Dentists also have taken advantage of new technology, some of it controversial even within the profession. One major advance was the invention of porcelain veneers, which are wafer-thin shells of material that are bonded to the fronts of teeth to repair chips or misalignment. Unlike older surfacing materials, porcelain resists staining and looks like a natural tooth surface. "Today, you can create a smile" from materials that people "can't tell are not real teeth," says Joe Barton, a Jacksonville, Fla., dentist who specializes in cosmetic procedures. He says he typically charges from $12,000 to $14,000 to put veneers on 10 front teeth, requiring about 3µ hours of his time.

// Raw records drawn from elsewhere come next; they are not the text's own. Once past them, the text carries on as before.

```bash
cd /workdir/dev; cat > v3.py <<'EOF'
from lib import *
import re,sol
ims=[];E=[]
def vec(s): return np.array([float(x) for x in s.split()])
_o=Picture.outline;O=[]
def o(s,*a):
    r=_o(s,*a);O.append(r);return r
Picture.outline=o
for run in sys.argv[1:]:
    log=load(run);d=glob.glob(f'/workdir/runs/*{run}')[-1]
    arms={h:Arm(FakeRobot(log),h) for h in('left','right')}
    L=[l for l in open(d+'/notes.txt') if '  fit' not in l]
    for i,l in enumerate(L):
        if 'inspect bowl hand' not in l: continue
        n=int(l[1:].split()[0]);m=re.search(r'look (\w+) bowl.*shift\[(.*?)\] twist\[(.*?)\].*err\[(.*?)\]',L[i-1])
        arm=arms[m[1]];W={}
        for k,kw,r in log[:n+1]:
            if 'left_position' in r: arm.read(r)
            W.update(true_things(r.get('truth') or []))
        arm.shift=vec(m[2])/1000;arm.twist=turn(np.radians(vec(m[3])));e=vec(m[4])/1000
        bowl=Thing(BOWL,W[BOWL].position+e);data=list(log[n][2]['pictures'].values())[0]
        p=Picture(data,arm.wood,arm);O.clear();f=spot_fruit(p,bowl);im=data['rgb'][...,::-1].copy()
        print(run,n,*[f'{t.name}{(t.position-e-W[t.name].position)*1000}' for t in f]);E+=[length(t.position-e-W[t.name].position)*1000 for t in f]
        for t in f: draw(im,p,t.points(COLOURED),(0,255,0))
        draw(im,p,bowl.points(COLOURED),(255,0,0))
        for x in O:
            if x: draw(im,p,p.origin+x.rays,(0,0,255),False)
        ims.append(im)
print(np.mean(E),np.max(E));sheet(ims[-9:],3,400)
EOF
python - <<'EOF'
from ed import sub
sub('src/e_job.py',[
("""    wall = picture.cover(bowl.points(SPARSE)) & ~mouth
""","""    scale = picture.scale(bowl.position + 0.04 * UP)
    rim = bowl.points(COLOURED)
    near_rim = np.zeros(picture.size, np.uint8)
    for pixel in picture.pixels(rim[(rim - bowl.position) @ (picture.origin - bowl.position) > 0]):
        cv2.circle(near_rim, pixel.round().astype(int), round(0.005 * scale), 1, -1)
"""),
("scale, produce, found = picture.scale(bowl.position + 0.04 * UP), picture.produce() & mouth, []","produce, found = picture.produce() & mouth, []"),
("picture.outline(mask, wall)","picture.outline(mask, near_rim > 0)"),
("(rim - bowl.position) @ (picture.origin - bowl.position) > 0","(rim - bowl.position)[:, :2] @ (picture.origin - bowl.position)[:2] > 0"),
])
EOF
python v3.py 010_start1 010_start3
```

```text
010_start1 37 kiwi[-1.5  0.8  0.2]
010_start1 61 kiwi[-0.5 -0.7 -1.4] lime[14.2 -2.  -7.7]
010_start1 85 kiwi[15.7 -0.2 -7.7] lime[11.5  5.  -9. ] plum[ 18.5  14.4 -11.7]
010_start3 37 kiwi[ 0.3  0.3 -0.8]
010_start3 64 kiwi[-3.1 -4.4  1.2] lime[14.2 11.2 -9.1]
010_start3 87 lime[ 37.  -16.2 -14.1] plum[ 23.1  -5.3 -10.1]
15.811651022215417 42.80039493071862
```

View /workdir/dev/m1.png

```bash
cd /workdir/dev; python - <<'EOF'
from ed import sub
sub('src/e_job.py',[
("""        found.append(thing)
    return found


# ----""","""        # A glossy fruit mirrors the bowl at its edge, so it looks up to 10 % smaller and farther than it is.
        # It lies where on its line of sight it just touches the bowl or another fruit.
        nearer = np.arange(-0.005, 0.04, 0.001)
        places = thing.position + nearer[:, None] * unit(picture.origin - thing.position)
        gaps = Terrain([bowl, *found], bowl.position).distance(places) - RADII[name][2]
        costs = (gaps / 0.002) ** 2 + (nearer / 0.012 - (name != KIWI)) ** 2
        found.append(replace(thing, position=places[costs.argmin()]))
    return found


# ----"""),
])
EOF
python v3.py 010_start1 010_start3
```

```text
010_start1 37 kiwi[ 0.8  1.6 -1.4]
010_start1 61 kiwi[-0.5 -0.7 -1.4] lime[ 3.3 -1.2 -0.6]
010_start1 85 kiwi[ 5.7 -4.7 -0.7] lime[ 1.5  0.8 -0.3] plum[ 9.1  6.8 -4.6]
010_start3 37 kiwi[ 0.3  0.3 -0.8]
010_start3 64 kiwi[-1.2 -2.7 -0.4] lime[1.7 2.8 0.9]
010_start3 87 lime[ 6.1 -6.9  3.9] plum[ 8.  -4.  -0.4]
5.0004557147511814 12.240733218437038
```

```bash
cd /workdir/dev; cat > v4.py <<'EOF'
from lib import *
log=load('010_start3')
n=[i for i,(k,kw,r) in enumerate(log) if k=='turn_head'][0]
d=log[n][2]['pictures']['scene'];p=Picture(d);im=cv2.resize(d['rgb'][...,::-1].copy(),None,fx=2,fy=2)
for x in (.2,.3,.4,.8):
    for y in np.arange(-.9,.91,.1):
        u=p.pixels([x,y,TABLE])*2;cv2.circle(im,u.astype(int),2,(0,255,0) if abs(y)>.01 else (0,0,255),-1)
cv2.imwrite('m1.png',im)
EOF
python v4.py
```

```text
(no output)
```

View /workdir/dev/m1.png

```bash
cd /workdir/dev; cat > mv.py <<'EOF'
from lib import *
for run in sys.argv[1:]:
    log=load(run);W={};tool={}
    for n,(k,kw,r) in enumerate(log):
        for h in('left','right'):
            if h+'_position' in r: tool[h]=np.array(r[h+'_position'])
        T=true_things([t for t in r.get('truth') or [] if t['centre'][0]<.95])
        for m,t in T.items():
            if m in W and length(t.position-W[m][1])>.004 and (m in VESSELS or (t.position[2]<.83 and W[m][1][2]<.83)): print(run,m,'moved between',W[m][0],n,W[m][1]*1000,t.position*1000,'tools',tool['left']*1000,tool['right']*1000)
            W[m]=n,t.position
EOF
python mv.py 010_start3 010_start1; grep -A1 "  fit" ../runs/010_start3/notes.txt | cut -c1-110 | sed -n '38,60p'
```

Some dentists use sophisticated software-imaging programs to show patients virtual before-and-after photos of what their teeth could look like with cosmetic help. Others use intra-oral video cameras, tiny pen-shaped devices that can be used to display images of the inside of a patient's mouth. The cameras have little clinical use-but there's nothing like an up-close video of unsightly teeth to convince a patient that something needs to be done.
'Pennies on the Dollar'
The turnabout in fortunes has made some dentists pity their physician colleagues. Robert H. Gregg, a dentist in Cerritos, Calif., says he had an operation for a snapped Achilles tendon a few years ago, which required him to go under anesthesia for more than an hour. He was amazed that his insurer paid just $2,000 to his surgeon for the procedure. "I get about $3,000 for a three-unit bridge," Dr. Gregg says. "He's getting pennies on the dollar to what his skill level was."
Dr. Fazioli says if he had to do it all over again, he'd still consider being a primary-care doctor, but "I'd look hard at other areas, other states." As for his brother-in-law the dentist, Dr. Fazioli says, "Randy certainly did his homework. People who come to him want his service. He can charge as much as he can."
Dr. Fazioli recently went to a local dentist to get a bridge put in. The procedure, he says, took about 1µ hours over two visits. The bill: $1,200, all of which he had to pay out of pocket. "I was thinking, 'How many people do I have to see to get that?'" Dr. Fazioli says. "If I made $200 in that amount of time, I'd be lucky."